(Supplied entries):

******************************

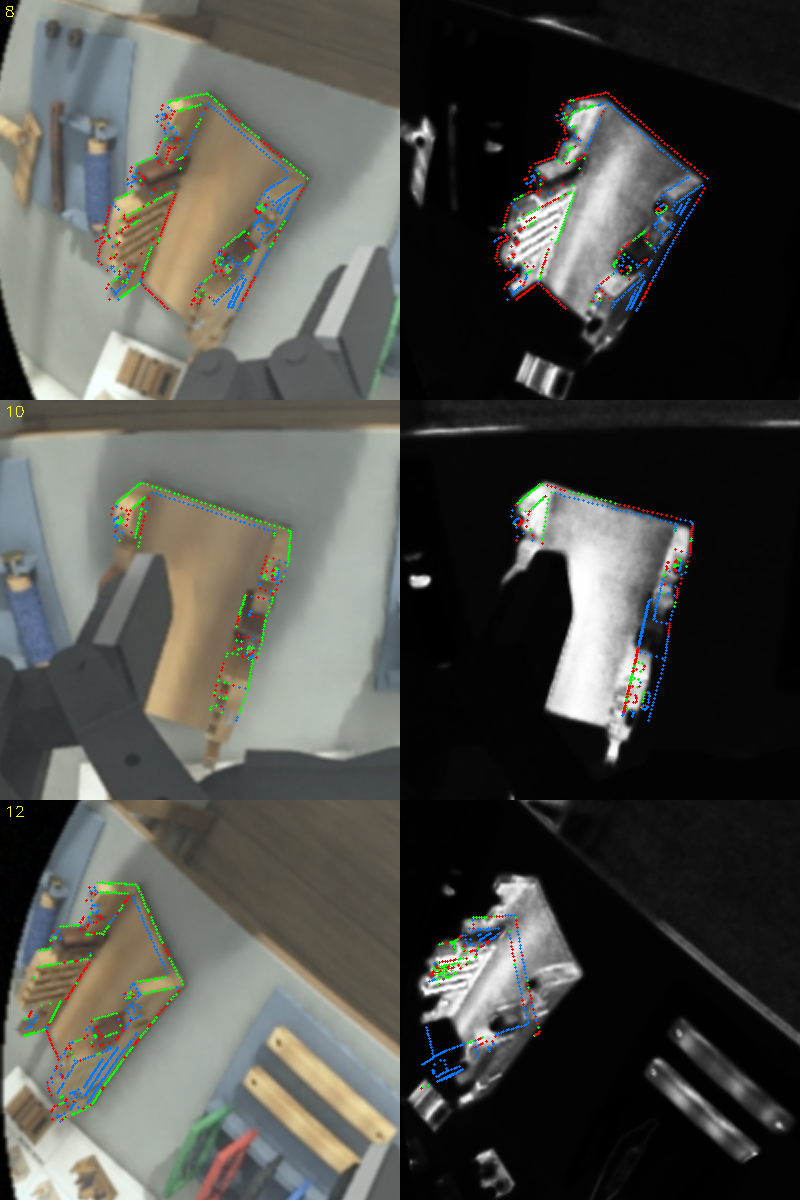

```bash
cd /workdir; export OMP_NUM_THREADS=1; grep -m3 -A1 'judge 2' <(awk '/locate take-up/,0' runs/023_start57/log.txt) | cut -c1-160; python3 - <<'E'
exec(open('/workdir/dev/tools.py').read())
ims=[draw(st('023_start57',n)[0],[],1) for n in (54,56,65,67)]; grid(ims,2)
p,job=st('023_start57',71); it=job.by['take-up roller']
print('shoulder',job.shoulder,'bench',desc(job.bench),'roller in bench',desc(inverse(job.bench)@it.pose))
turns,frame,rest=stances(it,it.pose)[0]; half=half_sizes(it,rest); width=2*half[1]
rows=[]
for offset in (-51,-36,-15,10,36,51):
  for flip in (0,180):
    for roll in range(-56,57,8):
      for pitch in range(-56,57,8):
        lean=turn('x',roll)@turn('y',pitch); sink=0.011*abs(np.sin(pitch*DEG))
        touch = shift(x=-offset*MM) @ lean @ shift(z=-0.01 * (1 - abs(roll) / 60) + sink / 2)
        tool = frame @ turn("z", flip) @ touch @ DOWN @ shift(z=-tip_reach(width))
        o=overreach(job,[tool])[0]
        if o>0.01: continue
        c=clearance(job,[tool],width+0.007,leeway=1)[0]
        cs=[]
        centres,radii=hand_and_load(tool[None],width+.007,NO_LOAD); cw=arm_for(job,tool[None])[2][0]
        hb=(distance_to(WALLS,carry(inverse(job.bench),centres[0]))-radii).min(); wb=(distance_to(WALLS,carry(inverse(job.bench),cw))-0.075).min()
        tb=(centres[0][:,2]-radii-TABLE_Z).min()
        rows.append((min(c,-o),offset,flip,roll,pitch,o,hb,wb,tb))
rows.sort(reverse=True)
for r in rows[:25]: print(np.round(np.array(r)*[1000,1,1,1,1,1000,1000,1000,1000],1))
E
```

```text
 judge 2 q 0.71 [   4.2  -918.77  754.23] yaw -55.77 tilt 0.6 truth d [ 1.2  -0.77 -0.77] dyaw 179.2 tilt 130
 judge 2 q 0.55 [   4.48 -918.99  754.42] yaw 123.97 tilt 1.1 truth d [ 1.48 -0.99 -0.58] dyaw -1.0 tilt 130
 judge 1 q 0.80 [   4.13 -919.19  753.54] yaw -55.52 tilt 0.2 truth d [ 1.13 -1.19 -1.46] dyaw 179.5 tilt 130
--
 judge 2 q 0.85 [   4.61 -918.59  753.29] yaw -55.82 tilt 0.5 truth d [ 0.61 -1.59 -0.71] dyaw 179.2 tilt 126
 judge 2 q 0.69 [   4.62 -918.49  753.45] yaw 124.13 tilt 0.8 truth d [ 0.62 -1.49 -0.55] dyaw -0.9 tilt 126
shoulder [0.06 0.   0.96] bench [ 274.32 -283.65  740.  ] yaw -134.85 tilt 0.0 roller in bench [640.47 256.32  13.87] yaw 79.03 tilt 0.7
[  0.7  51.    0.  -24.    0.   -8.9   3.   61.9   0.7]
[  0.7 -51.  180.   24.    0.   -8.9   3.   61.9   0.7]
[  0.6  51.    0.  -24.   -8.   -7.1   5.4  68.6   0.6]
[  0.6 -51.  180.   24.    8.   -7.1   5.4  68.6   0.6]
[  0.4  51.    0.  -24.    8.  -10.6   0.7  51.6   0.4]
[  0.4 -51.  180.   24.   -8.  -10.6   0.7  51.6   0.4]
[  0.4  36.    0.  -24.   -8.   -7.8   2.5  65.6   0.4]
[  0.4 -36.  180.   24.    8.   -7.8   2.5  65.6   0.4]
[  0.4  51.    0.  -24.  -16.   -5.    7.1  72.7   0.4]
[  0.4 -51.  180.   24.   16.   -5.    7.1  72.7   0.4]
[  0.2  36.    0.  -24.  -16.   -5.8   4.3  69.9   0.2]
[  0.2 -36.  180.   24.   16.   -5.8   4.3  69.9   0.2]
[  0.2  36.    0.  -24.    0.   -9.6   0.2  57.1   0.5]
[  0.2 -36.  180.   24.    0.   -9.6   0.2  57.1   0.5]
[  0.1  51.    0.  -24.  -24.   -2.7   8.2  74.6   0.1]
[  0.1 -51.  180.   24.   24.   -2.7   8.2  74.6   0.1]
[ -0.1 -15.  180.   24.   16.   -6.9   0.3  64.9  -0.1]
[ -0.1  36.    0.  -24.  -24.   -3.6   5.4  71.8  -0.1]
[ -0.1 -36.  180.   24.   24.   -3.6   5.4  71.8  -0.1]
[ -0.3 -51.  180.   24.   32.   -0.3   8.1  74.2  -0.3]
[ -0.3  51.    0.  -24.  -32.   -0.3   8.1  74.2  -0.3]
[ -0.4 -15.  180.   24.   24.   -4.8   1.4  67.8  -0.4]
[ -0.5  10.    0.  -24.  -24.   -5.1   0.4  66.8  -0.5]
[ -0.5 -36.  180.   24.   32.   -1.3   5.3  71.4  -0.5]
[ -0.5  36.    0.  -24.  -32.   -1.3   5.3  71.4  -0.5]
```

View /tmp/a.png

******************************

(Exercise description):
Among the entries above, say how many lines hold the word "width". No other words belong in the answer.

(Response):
4